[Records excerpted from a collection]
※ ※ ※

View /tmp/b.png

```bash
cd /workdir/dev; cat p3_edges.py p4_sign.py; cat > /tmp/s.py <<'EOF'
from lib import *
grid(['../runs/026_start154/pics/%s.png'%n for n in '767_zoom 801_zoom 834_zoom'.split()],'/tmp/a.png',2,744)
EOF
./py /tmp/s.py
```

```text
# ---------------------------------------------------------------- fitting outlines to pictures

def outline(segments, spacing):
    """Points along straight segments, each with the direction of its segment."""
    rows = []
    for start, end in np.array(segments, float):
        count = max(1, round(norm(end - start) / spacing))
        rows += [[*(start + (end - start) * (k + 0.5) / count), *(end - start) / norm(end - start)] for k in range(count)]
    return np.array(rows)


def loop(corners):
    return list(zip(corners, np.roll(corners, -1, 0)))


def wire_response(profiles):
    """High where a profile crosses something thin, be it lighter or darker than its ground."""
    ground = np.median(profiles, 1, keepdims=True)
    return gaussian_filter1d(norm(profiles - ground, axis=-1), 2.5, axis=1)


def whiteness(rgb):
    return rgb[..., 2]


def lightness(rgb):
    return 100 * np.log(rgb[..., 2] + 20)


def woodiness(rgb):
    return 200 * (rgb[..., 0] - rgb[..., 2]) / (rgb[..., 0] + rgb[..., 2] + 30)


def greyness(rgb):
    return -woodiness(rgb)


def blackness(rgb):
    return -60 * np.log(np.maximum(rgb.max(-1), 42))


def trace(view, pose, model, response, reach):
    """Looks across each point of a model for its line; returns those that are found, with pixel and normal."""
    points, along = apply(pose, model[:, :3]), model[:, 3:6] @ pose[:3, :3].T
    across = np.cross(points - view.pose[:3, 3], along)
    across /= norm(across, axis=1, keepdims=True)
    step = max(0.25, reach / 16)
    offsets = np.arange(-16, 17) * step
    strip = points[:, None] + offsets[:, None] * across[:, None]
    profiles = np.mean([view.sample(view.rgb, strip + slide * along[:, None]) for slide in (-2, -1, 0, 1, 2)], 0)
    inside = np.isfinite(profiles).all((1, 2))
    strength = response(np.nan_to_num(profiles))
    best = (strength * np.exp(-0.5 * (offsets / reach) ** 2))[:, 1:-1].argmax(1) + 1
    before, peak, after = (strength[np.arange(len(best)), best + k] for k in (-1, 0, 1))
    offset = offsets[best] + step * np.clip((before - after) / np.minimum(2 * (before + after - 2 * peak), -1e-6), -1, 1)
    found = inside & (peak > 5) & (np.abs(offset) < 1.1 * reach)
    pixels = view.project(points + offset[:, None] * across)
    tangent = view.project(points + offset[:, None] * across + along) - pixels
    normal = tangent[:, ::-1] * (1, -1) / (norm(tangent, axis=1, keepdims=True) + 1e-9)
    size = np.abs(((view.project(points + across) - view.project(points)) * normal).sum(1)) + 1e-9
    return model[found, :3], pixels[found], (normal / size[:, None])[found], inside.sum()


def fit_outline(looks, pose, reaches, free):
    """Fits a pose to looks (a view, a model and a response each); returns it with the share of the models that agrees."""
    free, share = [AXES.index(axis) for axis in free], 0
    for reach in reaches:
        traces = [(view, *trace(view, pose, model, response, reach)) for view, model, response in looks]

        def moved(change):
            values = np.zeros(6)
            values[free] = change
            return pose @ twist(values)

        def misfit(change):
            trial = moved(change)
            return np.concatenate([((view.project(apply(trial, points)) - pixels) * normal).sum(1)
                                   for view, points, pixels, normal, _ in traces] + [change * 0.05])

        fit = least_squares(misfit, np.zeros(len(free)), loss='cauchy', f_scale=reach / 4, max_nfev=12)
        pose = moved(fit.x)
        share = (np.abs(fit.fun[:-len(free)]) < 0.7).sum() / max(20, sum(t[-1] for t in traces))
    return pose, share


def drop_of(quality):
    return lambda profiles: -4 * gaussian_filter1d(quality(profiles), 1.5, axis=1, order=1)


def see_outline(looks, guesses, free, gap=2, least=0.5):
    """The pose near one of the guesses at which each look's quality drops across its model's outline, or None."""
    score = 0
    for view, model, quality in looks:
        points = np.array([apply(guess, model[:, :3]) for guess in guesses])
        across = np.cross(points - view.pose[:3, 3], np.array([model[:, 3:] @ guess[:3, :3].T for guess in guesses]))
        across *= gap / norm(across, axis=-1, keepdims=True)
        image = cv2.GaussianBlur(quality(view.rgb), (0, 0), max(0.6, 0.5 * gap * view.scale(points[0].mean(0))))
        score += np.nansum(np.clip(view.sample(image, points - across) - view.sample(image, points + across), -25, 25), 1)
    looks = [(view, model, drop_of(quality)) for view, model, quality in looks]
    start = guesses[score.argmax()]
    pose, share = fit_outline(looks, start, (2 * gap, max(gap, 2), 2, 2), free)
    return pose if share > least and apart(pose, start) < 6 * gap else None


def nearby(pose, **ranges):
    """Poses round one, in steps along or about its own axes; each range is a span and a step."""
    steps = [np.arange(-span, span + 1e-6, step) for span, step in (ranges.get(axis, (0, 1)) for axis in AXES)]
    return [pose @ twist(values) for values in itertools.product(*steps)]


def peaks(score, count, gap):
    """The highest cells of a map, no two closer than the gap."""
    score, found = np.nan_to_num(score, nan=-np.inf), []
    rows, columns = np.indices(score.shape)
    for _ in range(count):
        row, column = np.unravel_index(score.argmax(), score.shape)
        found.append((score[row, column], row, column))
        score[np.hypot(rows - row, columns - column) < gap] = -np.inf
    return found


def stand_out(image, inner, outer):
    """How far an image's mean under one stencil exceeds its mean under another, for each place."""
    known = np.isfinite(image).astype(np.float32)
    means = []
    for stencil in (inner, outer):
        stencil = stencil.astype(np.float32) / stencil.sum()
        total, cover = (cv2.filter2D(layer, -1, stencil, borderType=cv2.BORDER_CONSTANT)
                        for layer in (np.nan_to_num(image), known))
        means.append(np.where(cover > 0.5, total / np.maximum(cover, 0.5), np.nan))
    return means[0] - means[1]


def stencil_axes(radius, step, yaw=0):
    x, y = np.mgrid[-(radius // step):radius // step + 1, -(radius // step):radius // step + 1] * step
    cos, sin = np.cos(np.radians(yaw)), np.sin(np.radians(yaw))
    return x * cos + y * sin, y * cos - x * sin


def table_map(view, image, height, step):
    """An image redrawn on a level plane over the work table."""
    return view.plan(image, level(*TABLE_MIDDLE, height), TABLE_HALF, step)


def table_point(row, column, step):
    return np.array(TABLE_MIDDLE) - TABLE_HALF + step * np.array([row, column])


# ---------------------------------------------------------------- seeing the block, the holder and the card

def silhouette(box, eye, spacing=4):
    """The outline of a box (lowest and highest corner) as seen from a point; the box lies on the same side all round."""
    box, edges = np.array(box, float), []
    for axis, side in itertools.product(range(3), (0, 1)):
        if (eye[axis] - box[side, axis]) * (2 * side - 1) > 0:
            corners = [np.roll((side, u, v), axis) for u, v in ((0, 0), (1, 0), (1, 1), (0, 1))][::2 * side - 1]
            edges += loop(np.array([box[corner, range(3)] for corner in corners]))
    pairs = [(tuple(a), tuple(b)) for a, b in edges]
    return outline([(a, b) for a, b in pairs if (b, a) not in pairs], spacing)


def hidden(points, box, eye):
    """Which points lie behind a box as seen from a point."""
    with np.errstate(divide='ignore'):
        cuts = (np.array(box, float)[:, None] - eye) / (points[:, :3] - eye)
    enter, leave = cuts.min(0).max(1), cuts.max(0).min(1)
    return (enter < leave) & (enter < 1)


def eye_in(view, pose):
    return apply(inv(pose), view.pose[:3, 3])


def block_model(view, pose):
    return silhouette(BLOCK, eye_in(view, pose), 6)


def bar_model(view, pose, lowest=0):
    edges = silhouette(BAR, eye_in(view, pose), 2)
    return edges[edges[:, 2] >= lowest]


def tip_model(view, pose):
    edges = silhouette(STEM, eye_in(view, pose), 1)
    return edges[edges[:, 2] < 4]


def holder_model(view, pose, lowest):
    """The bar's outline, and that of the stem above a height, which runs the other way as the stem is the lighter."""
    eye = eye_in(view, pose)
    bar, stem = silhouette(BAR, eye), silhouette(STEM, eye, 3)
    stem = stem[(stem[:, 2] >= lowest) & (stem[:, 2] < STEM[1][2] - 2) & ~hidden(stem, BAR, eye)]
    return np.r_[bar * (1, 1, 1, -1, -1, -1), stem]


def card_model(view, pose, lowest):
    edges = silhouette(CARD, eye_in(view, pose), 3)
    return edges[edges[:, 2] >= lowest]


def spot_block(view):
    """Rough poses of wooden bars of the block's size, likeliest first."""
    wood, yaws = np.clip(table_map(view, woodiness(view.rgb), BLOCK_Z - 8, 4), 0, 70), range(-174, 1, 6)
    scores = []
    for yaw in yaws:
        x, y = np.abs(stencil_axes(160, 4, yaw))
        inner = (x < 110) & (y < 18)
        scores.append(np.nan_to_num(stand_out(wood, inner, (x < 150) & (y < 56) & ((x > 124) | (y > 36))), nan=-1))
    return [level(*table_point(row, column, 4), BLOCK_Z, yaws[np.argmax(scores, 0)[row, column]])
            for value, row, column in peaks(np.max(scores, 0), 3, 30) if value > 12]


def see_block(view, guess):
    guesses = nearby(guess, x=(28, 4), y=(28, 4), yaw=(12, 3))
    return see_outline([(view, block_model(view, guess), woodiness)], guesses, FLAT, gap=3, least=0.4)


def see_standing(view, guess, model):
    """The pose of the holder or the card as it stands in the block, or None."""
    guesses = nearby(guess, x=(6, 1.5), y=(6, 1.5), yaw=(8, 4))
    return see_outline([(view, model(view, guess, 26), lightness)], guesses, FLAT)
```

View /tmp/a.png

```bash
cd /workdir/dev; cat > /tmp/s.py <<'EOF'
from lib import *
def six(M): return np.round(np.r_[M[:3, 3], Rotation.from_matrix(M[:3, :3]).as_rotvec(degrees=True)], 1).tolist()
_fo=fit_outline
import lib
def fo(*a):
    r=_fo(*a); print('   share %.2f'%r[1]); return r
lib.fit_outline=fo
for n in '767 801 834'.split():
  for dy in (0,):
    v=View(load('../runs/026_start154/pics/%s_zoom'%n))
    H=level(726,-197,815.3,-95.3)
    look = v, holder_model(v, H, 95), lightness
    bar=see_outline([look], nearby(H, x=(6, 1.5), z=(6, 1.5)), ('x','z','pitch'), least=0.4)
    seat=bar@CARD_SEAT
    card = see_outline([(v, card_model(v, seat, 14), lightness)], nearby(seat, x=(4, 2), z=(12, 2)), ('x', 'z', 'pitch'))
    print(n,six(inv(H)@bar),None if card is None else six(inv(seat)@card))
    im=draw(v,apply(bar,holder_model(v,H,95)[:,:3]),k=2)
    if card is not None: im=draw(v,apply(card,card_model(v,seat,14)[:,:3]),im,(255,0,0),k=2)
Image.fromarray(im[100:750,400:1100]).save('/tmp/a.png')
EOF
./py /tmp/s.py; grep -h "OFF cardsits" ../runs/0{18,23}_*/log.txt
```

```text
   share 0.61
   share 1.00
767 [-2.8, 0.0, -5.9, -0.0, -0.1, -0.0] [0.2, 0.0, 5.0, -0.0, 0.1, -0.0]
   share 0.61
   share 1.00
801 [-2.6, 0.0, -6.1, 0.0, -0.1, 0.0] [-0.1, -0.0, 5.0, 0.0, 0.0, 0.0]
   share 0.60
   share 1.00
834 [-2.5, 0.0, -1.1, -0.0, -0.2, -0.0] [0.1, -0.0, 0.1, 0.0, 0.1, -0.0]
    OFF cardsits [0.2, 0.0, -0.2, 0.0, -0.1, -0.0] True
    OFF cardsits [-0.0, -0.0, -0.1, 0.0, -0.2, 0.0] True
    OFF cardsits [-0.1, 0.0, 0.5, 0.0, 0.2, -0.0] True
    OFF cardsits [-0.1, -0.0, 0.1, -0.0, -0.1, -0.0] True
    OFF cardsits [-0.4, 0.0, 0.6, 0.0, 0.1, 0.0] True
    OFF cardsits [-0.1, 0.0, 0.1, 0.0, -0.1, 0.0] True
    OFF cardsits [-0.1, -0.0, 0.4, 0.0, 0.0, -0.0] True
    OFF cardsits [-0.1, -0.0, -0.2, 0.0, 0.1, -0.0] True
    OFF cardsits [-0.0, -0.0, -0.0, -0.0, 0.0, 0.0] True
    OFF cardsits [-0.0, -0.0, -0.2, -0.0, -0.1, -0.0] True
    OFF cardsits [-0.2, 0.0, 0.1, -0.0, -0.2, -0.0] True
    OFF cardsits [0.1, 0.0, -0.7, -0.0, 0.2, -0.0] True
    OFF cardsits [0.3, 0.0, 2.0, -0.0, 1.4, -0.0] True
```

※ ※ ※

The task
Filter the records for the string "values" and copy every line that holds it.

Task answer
            values = np.zeros(6)
            values[free] = change
            return pose @ twist(values)
    return [pose @ twist(values) for values in itertools.product(*steps)]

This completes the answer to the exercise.